Мне почему-то вдруг сделалось стыдно, неловко. Словно я просидел весь вечер с расстегнутой ширинкой, а заметил, лишь уходя, в гардеробе. Я вдруг взглянул на все вокруг глазами Ивана.

Какая дилетанщина! Стыд!

Больше всего это походило на дрянной драмкружковый спектакль – дешевая бутафория. Гнусность! Все эти зеркала, фальшивые пальмы, мореного дуба паркет, золотая лепнина по потолку, слоновьи кресла из Англии – какой китч, господи! А лица! Какие персонажи!

Эти откляченные мизинцы мясистых рук!

Ненароком выскользнувшие из-под манжет швейцарские хронометры.

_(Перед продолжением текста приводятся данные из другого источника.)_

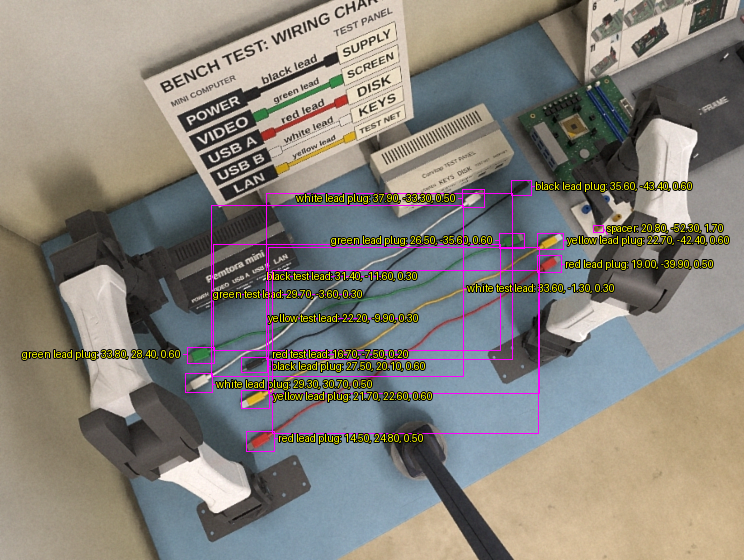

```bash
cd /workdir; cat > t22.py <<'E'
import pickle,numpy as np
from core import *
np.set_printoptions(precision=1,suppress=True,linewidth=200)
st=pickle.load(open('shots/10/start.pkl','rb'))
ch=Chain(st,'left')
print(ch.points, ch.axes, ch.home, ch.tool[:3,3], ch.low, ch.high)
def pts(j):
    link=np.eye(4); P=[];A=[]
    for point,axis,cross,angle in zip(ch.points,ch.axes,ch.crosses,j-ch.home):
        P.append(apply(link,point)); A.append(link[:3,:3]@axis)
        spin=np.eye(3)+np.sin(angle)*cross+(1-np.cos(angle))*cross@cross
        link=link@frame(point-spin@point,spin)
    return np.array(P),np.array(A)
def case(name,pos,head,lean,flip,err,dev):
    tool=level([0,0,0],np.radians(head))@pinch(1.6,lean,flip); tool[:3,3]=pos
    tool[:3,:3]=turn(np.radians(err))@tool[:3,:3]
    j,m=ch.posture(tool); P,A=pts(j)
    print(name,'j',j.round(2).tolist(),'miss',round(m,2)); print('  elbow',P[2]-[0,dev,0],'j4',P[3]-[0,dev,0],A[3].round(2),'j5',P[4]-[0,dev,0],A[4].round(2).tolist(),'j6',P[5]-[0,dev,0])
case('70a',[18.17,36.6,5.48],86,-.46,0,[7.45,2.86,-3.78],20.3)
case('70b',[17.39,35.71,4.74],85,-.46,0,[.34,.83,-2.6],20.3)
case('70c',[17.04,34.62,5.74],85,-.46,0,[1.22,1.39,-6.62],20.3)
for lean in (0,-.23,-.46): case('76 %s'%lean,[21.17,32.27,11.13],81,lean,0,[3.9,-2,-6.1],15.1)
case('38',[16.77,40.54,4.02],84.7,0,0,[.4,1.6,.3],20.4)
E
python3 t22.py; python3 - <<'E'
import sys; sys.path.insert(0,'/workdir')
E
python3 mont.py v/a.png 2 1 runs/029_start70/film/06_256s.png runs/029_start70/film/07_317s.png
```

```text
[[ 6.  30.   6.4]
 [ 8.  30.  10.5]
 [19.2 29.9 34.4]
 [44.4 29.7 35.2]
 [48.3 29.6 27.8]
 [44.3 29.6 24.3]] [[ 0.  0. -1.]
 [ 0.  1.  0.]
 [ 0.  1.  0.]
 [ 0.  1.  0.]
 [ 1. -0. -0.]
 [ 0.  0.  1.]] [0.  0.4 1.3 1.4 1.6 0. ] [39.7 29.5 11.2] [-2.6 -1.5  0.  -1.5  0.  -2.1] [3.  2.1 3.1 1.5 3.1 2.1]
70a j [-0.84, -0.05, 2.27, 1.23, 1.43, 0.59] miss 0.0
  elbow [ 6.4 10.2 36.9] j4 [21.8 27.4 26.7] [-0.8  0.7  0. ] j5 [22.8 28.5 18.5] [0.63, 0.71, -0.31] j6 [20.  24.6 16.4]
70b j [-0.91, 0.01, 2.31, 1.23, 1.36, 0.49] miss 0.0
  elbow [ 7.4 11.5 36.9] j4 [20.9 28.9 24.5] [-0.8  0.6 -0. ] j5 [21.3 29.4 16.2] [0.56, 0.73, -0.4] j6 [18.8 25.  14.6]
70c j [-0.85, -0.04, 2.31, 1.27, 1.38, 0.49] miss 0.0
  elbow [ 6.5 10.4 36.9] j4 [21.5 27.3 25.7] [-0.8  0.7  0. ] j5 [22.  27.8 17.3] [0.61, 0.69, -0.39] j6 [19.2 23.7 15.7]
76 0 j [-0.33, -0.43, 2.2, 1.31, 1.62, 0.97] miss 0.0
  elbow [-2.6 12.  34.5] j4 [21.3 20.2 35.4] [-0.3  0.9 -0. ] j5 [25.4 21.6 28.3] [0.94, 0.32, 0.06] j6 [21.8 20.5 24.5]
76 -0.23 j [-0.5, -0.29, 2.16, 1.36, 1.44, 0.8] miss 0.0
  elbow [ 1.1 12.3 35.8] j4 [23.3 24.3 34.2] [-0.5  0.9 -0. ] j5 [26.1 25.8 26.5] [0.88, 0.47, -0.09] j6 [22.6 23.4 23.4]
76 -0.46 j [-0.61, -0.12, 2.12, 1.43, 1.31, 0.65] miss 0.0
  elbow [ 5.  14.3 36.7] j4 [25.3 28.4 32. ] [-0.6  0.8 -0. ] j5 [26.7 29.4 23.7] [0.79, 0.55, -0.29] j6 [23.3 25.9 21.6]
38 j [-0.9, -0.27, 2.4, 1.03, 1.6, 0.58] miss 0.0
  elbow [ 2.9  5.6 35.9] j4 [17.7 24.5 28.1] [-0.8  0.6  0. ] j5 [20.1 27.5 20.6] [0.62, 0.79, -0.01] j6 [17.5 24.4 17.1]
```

Золотые зажигалки, никак не желающие сидеть в темноте кармана.

Пошлятина!

И эта хваткая невеста, на своем шведском протезе ухитрившаяся проскакать – прыг-скок – по всем кроватям здесь присутствующих, и подлец-полковник со своим белоснежным оскалом, и недоучки братья Гольдберги – наши бензиновые герцоги, и красномордый хам и мерзавец мэр, и слюнявый меценат Трящев со своей вульгарной дурой женой, и судья – изнывающий педофил и страстный рыболов-охотник, грубый Рафик Муюмов с огрызенными до мяса ногтями – сеть супермаркетов «Наяда».

Да и я сам.

Я!

Сливки общества, одним словом. Честь, ум и совесть, короче говоря.

10

Стряхнул наваждение, залпом допил коньяк. Повернулся к нему:

– Иван Александрыч, не томите… Какие мельницы, какой палладий?

– Палладий девятнадцать, – Иван строго глянул на меня, – девятнадцать… – И продолжил: – Это топливо будущего. До недавнего времени было всего лишь одно месторождение – в Кашмире.

– В Кашире? – Это Ольга Трящева.

– В Кашмире, Индия. Штат на границе с Пакистаном. Особого интереса палладий девятнадцать не представлял. Так, ученые экспериментировали. В основном в термоядерном синтезе, чистая теория, никакого практического применения. Пока…

Иван критически оценил сигару, которая явно мешала ему, тлея в руке, прицелился и ловко метнул ее в камин.

Диана зааплодировала, тут же стухнув под строгим жениховым взглядом.

– Пока… – наконец освободившаяся рука подняла указательный палец, – пока профессор Маннерстрем не изобрел свою мельницу, Палладиеву мельницу.

Иван снова обвел всех взглядом.

– Палладиева мельница – это фактически «перпетуум мобиле»…

– Вечный двигатель, – невольно влез я.

– Да, вечный двигатель! – гордо провозгласил Иван. Будто он и есть тот самый Маннерстрем.

– Палладий девятнадцать заменит все формы энергии в самом ближайшем будущем…

– И бензин? – озабоченно спросил младший Гольдберг, Сема.

– И бензин, и солярка, и уголь, и газ – все это скоро станет не более актуально, чем паровой котел. Для Палладиевой мельницы достаточно незначительное количество вещества. Происходит банальная ядерная реакция – деление ядра на две части, с одновременным выделением двух-трех нейтронов. Те, в свою очередь, вызывают деление следующих ядер. Такое деление происходит при попадании нейтрона в ядро атома палладия девятнадцать. Ну это элементарно, да?

Все зачарованно глядят на Ивана. Рафик сладострастно обкусывает пальцы. Диана в почти что религиозном экстазе, как монашки, которым являлись ангелы.

– Гениальность изобретения Маннерстрема в том, что в его устройстве, в этой самой мельнице, палладий девятнадцать регенерирует сам себя. Как бы самовоспроизводит. И реакция протекает непрерывно и сколь угодно долго. Палладий девятнадцать, как и уран, состоит из трех изотопов, но, в отличие от урана, его конструкционные материалы и замедлитель не поглощают нейтроны столь интенсивно. По крайней мере, так утверждает Маннерстрем, исследования которого мы финансируем. И контролируем.